Agricultural Research Service

Title: Determination of Reservoir Sedimentation

Author
item McIntyre, Sherwood

Submitted to: Proceedings 1996 Canberra Users Group Meeting
Publication Type: Proceedings
Publication Acceptance Date: September 26, 1996
Publication Date: N/A

Interpretive Summary: A water depth survey is the conventional way to determine reservoir sedimentation rates, but survey results are dependent upon previous measurements. Previous measurements are often unavailable and those that are may be unreliable which causes uncertainty about sedimentation rates and water storage capacity of many reservoirs. Lake Loiza, a 261 ha water supply reservoir for San Juan, Puerto Rico, was a case where reservoir storage capacity was uncertain because there were doubts about the reliability of previous water depth surveys. To alleviate uncertainty about the existing storage capacity of Lake Loiza, sediment cores were collected in 1990 for Cs-137 dating in conjunction with a water depth survey. Cs-137 techniques which do not rely on previous measurements indicated an average annual sedimentation rate of 1.15 percent of reservoir volume with 43 percent of the reservoir volume lost to sediment by 1990. Findings of the 1990 water depth survey agreed with the Cs-137 findings. Cs-137 findings are significant because they increase confidence in ability to determine available reservoir storage capacity and indicate that remedial action is required to prevent the loss of Lake Loiza in less than fifty years as a water supply.

Technical Abstract: A water depth survey is the conventional way to determine reservoir sedimentation rates, but survey results are dependent upon previous measurements. Previous measurements are often unavailable and those that are may be unreliable which causes uncertainty about sedimentation rates and water storage capacity of many reservoirs.

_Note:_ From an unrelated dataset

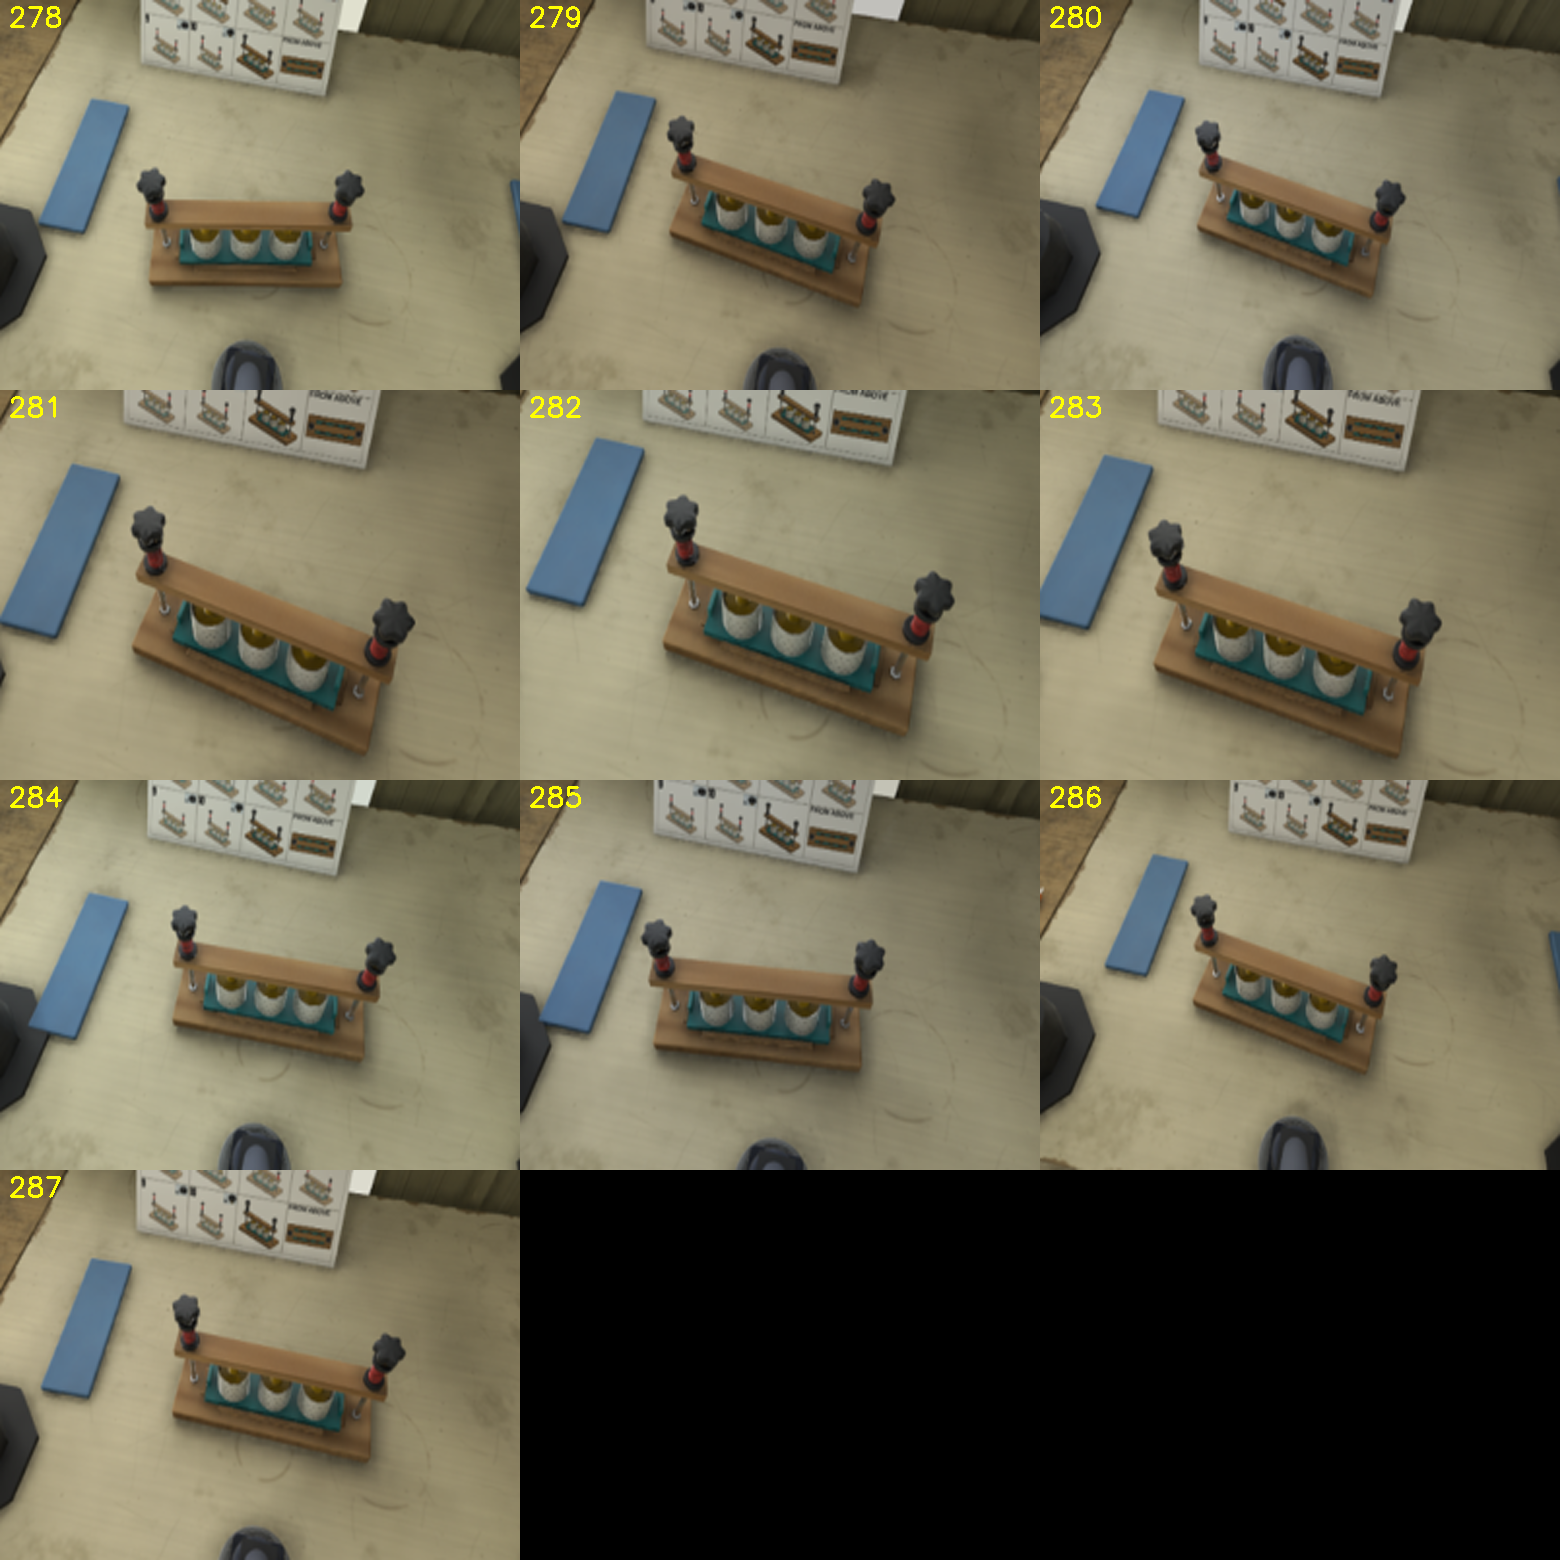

Lake Loiza, a 261 ha water rsupply reservoir for San Juan, Puerto Rico, was a case where reservoir storage capacity was uncertain because there were doubts about the reliability of previous water depth surveys. To alleviate uncertainty about the existing storage capacity of Lake Loiza, sediment cores were collected in 1990 for Cs-137 dating in conjunction with a water depth survey. Cs-137 techniques which do not rely on previous measurements indicated an average annual sedimentation rate of 1.23 percent of reservoir volume from 1953 to 1964 and 1.12 percent from 1964 to 1990 with 42.7 percent of the reservoir volume already filled with sediment by 1990. Results of the 1990 water depth survey were very similar to the Cs-137 results and indicated an average annual sedimentation rate of 1.17 percent from 1953 to 1990 with 43.1 percent of the reservoir volume lost to sediment by 1990. Study findings increased confidence in ability to determine the amount of available water stored in the lake.